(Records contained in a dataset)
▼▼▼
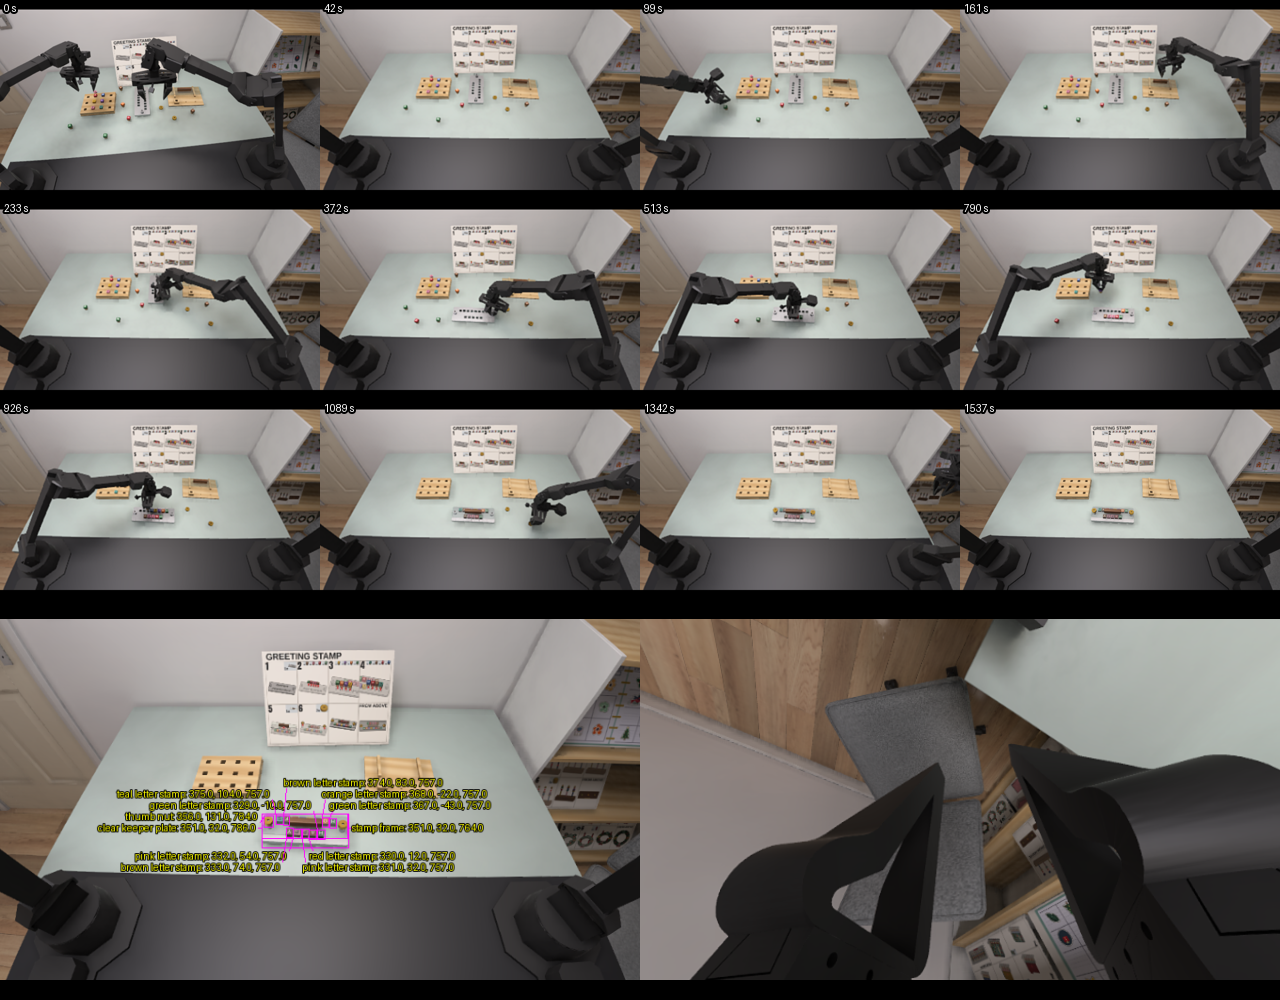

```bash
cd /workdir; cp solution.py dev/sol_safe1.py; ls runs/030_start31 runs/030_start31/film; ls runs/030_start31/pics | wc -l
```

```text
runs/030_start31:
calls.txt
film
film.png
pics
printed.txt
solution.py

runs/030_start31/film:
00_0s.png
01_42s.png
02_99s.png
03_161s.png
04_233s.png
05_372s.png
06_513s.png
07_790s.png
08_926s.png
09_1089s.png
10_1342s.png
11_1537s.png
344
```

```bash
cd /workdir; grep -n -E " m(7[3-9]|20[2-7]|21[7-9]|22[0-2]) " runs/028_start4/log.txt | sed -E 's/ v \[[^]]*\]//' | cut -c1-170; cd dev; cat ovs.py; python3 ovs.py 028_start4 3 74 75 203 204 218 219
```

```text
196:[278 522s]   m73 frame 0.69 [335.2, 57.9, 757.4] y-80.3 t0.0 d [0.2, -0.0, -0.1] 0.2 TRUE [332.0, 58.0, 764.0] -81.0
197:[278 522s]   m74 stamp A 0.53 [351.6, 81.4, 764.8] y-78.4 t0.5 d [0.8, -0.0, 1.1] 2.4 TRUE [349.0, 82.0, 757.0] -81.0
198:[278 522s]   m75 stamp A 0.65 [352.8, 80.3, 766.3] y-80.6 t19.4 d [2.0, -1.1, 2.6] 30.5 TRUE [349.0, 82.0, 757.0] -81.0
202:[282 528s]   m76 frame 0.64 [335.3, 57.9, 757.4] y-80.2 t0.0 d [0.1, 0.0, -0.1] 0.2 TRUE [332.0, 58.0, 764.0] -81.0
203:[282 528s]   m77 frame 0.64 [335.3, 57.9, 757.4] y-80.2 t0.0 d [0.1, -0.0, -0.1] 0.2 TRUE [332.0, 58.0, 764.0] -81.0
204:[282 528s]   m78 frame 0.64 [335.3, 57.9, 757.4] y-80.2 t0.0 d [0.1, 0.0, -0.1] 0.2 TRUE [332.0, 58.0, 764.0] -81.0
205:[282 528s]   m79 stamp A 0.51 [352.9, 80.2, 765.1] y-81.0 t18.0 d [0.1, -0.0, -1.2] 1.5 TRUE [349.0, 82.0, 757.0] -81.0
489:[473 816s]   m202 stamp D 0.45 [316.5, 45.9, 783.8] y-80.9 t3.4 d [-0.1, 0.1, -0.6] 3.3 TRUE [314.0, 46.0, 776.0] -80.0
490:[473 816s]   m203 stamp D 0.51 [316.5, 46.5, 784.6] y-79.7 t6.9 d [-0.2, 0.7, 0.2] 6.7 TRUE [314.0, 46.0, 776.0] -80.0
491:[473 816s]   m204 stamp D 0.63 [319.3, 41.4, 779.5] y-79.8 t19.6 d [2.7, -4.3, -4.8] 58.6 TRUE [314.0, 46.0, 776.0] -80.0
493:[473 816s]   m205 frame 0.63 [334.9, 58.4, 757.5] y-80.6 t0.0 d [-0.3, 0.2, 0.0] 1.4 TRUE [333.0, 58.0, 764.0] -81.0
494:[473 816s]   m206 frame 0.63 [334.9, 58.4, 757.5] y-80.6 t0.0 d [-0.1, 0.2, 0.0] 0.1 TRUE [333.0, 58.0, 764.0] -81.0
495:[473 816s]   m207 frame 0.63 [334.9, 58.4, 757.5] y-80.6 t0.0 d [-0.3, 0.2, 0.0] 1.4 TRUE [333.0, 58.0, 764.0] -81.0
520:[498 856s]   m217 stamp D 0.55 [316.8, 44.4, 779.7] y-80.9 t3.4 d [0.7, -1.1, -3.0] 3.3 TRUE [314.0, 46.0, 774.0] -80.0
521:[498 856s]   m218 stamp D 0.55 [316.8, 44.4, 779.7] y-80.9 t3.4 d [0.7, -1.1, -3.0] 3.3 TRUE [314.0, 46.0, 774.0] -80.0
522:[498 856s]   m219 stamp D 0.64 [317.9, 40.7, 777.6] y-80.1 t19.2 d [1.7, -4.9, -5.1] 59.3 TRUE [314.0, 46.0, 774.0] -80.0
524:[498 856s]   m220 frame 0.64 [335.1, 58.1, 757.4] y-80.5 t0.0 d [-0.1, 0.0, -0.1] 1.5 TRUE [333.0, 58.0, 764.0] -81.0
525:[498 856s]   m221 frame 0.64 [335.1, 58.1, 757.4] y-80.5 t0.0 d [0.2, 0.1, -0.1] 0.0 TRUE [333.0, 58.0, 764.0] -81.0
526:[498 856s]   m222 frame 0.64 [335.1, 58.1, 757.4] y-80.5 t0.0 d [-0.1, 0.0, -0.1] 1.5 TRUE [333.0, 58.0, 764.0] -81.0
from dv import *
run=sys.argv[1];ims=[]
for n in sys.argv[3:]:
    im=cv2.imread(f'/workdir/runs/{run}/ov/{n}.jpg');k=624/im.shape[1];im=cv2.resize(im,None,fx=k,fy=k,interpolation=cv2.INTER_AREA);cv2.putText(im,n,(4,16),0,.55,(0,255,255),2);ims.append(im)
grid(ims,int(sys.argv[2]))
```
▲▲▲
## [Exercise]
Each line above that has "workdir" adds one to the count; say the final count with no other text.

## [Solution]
3